Selatpanjang (ANTARA) - Badan Pengawas Pemilu (Bawaslu) Kepulauan Meranti menemukan pelanggaran saat seleksi perekrutan Panitia Pemungutan Suara (PPS) yang dilakukan Komisi Pemilihan Umum (KPU) setempat, karena ada sejumlah peserta yang tidak memenuhi syarat.
"Iya, ada lima nama (calon anggota PPS) yang masuk dalam pelanggaran. Saat ini, mereka sudah lolos secara administrasi dan tes tertulis CAT," ungkap Ketua Bawaslu Kepulauan Meranti, Syamsurizal kepada ANTARA, Kamis.
Ia menyebutkan kelima calon anggota PPS yang tidak memenuhi syarat antara lain yakni, dua peserta terindikasi masih menjadi pengurus parpol saat ini lebih dari lima tahun, dan dua orang lainnya pernah menjadi calon Anggota Dewan Perwakilan Rakyat Daerah (DPRD) Kepulauan Meranti pada 2019 lalu.
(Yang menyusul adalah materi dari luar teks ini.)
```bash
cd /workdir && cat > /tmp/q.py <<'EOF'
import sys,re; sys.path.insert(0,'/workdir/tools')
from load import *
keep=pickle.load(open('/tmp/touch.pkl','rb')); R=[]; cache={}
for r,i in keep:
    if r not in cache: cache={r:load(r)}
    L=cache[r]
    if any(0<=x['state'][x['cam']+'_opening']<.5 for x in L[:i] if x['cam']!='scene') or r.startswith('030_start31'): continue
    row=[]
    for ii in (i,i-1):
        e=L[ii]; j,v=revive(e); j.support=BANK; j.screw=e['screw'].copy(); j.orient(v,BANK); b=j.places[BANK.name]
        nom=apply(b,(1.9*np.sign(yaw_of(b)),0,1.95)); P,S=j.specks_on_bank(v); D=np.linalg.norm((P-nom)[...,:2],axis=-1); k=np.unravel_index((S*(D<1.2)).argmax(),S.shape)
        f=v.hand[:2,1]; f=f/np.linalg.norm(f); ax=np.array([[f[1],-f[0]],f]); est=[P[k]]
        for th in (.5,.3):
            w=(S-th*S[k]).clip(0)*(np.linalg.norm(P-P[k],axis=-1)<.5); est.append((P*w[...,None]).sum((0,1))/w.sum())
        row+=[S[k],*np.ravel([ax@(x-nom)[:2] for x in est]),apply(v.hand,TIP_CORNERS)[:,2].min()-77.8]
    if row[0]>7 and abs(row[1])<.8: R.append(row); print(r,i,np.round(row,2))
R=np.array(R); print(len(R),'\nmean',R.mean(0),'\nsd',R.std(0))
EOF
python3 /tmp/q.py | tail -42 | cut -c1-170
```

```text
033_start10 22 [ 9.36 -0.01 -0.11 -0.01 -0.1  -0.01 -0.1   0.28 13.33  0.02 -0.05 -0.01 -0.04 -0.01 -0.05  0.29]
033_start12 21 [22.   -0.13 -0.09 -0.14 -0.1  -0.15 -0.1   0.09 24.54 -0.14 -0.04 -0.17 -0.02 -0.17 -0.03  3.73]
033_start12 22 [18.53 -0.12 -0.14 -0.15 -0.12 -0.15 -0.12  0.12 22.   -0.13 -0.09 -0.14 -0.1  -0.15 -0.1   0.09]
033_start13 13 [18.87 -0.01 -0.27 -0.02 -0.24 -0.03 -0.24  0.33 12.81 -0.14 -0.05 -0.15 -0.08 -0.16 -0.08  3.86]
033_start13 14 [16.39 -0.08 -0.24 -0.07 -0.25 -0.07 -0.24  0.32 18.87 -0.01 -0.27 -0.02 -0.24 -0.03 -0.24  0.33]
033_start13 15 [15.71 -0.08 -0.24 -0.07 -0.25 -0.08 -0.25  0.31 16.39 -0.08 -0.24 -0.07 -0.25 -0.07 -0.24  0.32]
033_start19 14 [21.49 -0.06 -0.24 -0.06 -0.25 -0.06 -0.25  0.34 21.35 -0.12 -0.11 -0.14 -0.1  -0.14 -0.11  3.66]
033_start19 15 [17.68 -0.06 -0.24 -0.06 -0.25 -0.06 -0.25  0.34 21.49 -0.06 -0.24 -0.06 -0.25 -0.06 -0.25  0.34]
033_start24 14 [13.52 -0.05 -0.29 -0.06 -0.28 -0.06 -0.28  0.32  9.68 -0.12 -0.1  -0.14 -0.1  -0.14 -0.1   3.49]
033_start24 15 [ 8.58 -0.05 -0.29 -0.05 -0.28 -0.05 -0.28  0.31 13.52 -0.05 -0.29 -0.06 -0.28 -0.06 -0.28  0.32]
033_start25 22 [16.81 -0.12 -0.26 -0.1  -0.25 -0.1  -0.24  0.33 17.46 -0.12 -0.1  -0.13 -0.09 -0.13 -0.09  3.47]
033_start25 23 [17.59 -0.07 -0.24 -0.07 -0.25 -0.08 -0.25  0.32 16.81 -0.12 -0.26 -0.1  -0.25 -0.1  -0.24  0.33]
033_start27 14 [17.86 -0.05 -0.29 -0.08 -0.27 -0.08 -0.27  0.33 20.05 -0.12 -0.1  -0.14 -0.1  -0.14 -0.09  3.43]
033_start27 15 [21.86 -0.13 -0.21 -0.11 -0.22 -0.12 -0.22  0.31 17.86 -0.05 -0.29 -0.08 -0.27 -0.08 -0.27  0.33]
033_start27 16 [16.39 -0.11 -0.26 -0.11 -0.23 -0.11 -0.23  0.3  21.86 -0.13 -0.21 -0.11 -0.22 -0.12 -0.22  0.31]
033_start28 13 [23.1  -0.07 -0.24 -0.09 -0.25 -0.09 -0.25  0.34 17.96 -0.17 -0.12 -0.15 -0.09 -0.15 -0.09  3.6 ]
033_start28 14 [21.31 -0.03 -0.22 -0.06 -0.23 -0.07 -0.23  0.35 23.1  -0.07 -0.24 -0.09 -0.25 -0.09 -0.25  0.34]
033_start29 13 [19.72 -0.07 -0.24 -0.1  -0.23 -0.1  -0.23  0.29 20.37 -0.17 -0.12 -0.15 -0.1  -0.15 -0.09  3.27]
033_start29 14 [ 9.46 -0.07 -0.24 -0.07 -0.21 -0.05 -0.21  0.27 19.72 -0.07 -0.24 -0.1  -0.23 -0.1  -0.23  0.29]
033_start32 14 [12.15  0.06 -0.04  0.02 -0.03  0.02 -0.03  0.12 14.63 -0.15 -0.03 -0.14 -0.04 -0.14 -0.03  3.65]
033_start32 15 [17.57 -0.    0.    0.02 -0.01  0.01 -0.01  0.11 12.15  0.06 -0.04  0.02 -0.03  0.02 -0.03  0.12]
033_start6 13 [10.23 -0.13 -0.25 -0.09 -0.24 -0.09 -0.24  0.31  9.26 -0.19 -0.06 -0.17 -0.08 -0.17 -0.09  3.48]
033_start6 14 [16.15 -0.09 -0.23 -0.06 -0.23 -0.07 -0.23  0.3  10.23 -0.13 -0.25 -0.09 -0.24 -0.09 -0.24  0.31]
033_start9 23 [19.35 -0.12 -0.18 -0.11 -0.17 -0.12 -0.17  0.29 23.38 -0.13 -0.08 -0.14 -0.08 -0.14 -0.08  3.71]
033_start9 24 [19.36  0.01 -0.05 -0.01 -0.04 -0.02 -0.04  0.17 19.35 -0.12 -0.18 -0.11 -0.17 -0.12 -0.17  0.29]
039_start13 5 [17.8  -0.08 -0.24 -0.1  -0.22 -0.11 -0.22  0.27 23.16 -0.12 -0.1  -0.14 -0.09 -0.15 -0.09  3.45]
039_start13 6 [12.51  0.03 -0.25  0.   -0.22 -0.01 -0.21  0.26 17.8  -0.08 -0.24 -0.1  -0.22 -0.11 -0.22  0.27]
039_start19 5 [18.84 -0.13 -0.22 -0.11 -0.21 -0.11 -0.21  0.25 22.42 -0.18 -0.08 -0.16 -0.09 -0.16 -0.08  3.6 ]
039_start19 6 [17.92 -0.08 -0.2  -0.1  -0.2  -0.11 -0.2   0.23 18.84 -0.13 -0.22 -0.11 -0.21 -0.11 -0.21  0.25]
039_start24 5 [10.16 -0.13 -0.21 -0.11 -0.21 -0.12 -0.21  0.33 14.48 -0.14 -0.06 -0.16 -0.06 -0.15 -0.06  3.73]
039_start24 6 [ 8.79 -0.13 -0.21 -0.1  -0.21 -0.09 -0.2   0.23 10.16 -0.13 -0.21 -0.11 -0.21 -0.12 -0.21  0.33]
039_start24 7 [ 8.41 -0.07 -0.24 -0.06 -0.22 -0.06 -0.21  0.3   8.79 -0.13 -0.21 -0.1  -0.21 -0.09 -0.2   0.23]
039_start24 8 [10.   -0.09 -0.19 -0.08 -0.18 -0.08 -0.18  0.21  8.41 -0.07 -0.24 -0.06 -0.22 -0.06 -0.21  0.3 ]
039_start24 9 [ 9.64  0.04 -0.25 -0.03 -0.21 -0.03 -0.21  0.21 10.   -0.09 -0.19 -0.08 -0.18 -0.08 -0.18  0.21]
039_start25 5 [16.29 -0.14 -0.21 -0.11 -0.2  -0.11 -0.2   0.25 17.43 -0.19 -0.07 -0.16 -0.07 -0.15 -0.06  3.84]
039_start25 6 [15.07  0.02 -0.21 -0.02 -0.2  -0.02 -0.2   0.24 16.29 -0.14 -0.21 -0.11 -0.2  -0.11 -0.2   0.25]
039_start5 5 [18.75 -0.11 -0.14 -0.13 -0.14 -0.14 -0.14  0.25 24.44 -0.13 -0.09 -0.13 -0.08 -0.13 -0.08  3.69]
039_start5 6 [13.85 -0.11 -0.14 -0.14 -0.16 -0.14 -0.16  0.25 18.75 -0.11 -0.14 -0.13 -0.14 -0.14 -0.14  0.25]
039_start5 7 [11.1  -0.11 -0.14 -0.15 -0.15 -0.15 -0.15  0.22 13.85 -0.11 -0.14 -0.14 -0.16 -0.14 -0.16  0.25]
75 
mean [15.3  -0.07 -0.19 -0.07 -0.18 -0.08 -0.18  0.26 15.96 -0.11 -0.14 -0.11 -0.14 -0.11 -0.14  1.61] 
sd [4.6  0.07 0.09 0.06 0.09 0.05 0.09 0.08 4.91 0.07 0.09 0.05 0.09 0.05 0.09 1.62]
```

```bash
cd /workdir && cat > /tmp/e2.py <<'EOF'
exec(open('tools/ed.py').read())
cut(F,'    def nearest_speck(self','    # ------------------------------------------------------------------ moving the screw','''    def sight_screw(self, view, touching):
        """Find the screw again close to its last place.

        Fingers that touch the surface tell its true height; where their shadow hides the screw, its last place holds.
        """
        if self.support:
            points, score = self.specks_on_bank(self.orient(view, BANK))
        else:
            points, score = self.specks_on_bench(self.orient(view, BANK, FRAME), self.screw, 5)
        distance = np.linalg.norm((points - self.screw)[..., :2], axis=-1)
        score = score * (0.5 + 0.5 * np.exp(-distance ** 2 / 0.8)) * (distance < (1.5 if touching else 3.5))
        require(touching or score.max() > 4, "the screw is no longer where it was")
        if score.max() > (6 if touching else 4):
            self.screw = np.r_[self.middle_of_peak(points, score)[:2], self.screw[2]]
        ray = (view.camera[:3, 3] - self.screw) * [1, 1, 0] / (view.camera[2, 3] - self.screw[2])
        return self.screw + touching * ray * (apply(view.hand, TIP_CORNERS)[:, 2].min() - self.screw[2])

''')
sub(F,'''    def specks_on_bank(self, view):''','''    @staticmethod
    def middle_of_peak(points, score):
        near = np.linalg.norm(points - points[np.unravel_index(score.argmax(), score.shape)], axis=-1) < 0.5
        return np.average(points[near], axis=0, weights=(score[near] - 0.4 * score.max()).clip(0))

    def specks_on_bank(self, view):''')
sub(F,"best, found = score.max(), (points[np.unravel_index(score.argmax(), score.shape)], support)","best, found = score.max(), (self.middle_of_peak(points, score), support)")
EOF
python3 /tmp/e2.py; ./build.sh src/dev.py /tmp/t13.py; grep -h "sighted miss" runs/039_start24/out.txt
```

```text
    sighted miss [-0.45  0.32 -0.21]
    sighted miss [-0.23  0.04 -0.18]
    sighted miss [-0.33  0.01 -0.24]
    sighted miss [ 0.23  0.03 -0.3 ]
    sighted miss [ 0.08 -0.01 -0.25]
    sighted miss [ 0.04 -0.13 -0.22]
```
Sedangkan satu orang lagi terindikasi tidak memenuhi syarat karena saat mendaftar PPS menggunakan ijazah Sekolah Menengah Pertama (SMP).
"Itu tak boleh, karena sesuai ketentuan syarat jenjang pendidikan saat mendaftar itu minimal harus tingkat sekolah menengah atas (SMA)," jelas Syamsurizal.
Atas temuan tersebut, Bawaslu telah menyurati KPU Kepulauan Meranti dan menyarankan agar melakukan perbaikan terhadap nama-nama tersebut dari rekrutmen pembentukan PPS Pemilu 2024. Menurut Syamsurizal, dari hasil pengawasan pihaknya hal itu ada dugaan kesalahan secara administrasi.
"Kita sarankan (KPU) untuk melakukan perbaikan terhadap temuan tersebut, sehingga berpedoman pada peraturan perundang-undangan yang berlaku. Kita mengingatkan secara mekanisme, karena perbaikan ini adalah satu upaya pencegahan," tuturnya.
Menanggapi hal itu, pihak KPU Kepulauan Meranti mengaku telah menindaklanjuti saran perbaikan dari Bawaslu dengan melakukan kajian, penelitian dan penelusuran. Tiga orang peserta yang terbukti melanggar sudah digugurkan.
Tiga nama yang telah digugurkan itu diantaranya dua orang terbukti menjadi Caleg dalam Pileg 2019 lalu dan bergabung dalam parpol. Sementara syaratnya minimal lima tahun tidak bergabung menjadi parpol. Satu lagi terbukti menggunakan ijazah SMP.
"Secara umum memang terjadi human error. Karena kita melakukan pengecekan peserta terlibat atau menjadi pengurus parpol melalui aplikasi Sipol. Kita tidak melakukan pengecekan manual," sebut Komisioner KPU Bidang Parmas dan SDM, Hanafi ketika dikonfirmasi.
Kemudian sisa dua nama lainnya, tambah Hanafi, diakui yang bersangkutan bahwa nama mereka dicatut oleh parpol. Untuk memastikan itu, pihak KPU juga sudah melakukan klarifikasi terhadap yang bersangkutan.
"Kita sudah mengklarifikasi terkait temuan tersebut, dan mereka tidak merasa menjadi pengurus salah satu parpol yaitu partai Demokrat," jelas Hanafi.
Peserta yang dimaksud, ujar Hanafi, adalah mantan Ketua PPS Desa Nipah Sendanu dan salah seorang mahasiswa aktif pada 2020 lalu. Mereka telah menunjukkan surat yang menyatakan bukan kader dan pengurus partai.
"SK ketua PPS tersebut terbit pada 2020 lalu, artinya tidak mungkin beliau adalah pengurus ketika masih menjadi ketua PPS aktif di Pilkada serentak 2020. Bahkan mereka juga sudah menunjukkan surat yang menyatakan bukan kader dan pengurus parpol yang ditandatangani oleh Ketua Demokrat," pungkasnya.